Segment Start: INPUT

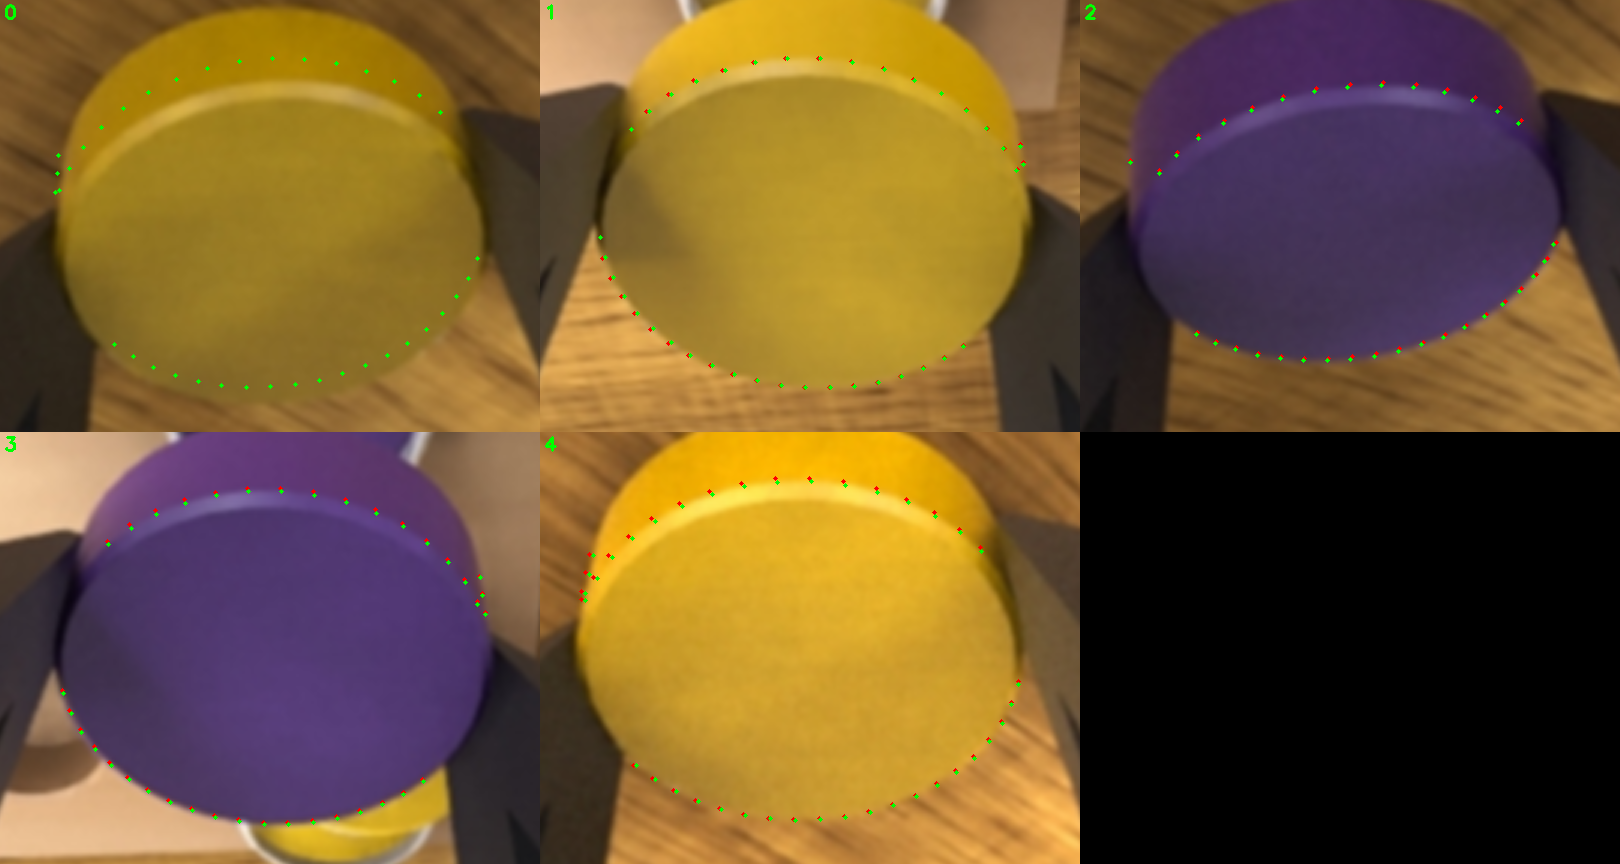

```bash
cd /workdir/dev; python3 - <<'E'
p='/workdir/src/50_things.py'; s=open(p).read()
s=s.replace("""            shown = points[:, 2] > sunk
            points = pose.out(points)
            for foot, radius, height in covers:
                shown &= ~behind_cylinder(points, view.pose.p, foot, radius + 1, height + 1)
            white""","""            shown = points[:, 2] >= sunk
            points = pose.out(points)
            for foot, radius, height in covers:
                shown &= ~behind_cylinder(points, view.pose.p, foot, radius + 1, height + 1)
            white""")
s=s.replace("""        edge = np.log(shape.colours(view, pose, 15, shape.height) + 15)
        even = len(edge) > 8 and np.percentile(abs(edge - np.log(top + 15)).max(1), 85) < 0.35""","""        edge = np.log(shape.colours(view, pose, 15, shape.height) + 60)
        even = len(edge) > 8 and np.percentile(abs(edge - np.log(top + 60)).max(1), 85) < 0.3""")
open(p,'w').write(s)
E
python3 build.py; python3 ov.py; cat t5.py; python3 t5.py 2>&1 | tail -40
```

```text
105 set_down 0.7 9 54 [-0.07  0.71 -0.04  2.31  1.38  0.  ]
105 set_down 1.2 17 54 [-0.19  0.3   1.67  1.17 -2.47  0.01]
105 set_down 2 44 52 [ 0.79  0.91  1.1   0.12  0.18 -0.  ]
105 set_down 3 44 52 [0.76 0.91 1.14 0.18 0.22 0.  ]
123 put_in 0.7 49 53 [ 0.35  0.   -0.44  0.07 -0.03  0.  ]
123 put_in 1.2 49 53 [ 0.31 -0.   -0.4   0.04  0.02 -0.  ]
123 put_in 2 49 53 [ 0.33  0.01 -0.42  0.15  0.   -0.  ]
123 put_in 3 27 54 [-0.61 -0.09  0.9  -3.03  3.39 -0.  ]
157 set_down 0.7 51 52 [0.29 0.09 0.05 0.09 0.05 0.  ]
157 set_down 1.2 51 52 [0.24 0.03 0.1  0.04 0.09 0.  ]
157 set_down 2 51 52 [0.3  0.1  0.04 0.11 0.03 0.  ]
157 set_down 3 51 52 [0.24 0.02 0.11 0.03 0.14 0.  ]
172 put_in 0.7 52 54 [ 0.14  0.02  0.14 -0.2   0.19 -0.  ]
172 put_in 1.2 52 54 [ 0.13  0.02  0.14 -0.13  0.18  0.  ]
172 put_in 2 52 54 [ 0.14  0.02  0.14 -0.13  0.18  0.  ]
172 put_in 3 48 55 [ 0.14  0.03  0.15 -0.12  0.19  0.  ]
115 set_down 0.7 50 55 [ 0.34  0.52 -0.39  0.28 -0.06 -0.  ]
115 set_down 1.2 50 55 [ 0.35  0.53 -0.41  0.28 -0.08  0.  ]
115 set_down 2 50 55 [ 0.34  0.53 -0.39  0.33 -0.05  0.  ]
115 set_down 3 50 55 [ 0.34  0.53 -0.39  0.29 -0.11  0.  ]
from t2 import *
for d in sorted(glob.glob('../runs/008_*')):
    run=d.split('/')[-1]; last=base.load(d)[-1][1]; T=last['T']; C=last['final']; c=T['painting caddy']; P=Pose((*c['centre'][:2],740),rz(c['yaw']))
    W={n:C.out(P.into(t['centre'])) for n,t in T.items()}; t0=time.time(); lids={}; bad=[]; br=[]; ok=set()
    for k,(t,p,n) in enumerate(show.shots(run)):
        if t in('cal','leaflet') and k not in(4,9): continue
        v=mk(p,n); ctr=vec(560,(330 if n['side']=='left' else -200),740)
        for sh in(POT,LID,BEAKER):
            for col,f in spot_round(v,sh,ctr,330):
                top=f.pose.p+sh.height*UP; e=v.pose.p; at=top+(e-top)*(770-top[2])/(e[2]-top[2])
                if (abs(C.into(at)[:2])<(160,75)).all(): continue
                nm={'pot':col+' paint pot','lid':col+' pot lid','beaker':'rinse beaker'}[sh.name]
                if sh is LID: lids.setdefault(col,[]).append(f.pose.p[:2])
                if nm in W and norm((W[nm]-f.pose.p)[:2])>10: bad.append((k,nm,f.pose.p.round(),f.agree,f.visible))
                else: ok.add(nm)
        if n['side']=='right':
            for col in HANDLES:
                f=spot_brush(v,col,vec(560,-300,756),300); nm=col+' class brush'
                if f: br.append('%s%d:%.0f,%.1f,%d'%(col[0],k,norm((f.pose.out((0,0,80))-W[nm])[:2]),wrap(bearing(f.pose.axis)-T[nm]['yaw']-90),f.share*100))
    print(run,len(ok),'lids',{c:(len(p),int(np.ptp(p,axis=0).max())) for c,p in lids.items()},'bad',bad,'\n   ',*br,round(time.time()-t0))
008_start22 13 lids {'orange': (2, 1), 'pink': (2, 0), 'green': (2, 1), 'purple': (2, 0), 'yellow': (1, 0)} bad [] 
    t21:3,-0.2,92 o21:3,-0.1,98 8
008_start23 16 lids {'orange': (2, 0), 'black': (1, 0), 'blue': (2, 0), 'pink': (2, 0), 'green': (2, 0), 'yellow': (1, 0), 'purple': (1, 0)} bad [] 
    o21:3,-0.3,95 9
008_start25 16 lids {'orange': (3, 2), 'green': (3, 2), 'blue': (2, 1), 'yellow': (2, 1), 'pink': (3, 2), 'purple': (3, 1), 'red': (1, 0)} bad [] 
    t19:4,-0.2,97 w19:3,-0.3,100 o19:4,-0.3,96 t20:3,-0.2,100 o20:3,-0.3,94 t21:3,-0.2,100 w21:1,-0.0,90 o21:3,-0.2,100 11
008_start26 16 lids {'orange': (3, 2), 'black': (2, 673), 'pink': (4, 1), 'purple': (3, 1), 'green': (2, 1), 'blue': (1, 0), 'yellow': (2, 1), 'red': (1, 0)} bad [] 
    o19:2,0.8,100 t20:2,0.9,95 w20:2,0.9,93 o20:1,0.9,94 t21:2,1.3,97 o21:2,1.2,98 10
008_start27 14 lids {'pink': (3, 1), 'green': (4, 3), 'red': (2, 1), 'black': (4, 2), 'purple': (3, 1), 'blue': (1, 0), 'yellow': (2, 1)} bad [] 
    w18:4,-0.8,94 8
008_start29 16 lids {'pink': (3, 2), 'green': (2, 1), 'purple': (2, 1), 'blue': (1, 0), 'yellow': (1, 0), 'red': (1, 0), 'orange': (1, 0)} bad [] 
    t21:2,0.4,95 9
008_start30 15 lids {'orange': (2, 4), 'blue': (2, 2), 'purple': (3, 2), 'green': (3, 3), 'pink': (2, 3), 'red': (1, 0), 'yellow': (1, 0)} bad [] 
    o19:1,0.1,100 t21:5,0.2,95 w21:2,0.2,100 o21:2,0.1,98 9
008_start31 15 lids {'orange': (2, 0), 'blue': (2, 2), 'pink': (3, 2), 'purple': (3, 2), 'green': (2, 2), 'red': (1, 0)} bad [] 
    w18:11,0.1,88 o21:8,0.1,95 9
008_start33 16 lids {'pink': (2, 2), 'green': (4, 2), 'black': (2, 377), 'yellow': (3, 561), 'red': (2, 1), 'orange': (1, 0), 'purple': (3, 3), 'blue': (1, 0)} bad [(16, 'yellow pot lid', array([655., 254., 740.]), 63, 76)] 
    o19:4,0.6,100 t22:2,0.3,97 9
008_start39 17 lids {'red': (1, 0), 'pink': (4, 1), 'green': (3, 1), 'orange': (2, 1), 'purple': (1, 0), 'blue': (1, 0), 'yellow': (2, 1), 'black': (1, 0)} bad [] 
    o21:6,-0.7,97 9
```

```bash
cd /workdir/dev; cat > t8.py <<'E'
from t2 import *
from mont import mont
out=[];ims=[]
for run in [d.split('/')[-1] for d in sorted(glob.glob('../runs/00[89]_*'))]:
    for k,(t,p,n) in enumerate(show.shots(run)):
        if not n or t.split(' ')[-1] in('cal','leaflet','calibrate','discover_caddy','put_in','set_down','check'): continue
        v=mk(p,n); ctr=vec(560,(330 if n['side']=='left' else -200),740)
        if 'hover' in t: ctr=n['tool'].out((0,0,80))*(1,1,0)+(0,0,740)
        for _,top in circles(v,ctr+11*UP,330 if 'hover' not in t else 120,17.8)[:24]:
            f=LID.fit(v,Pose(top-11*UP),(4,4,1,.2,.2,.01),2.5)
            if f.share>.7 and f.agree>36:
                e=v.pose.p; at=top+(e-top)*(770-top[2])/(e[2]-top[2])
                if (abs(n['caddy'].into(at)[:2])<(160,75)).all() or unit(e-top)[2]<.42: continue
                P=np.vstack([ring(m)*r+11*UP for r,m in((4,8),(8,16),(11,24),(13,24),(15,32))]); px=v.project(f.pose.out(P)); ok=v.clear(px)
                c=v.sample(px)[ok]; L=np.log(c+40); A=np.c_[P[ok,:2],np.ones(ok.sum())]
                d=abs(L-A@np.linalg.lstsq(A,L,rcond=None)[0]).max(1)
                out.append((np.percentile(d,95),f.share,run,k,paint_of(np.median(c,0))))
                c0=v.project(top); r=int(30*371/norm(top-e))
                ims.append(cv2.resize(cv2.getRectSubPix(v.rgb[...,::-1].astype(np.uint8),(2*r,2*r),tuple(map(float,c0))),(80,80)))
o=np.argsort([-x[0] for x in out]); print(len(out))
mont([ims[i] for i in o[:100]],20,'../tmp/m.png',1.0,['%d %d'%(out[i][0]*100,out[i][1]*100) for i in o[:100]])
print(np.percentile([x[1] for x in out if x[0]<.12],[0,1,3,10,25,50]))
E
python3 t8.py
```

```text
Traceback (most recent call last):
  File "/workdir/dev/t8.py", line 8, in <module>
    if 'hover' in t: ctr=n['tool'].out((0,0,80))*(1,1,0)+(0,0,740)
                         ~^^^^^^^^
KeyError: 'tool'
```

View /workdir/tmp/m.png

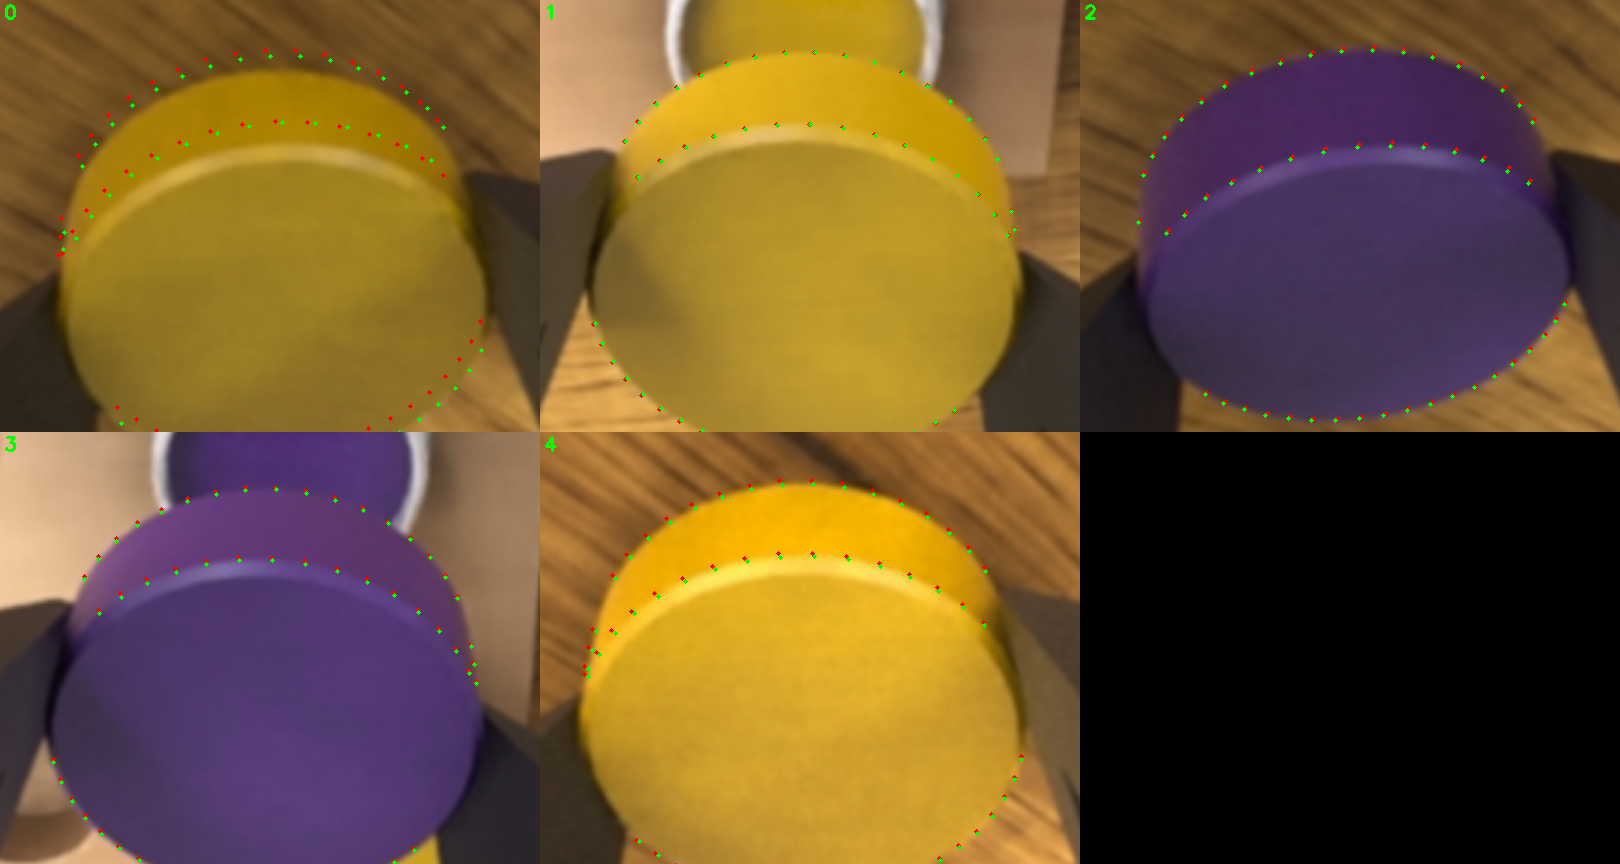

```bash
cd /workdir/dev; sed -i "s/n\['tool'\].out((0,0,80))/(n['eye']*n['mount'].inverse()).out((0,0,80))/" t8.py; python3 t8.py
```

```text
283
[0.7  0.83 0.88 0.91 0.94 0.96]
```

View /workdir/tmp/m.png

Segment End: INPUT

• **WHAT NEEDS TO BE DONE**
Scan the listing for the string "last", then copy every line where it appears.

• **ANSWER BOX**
    run=d.split('/')[-1]; last=base.load(d)[-1][1]; T=last['T']; C=last['final']; c=T['painting caddy']; P=Pose((*c['centre'][:2],740),rz(c['yaw']))
Traceback (most recent call last):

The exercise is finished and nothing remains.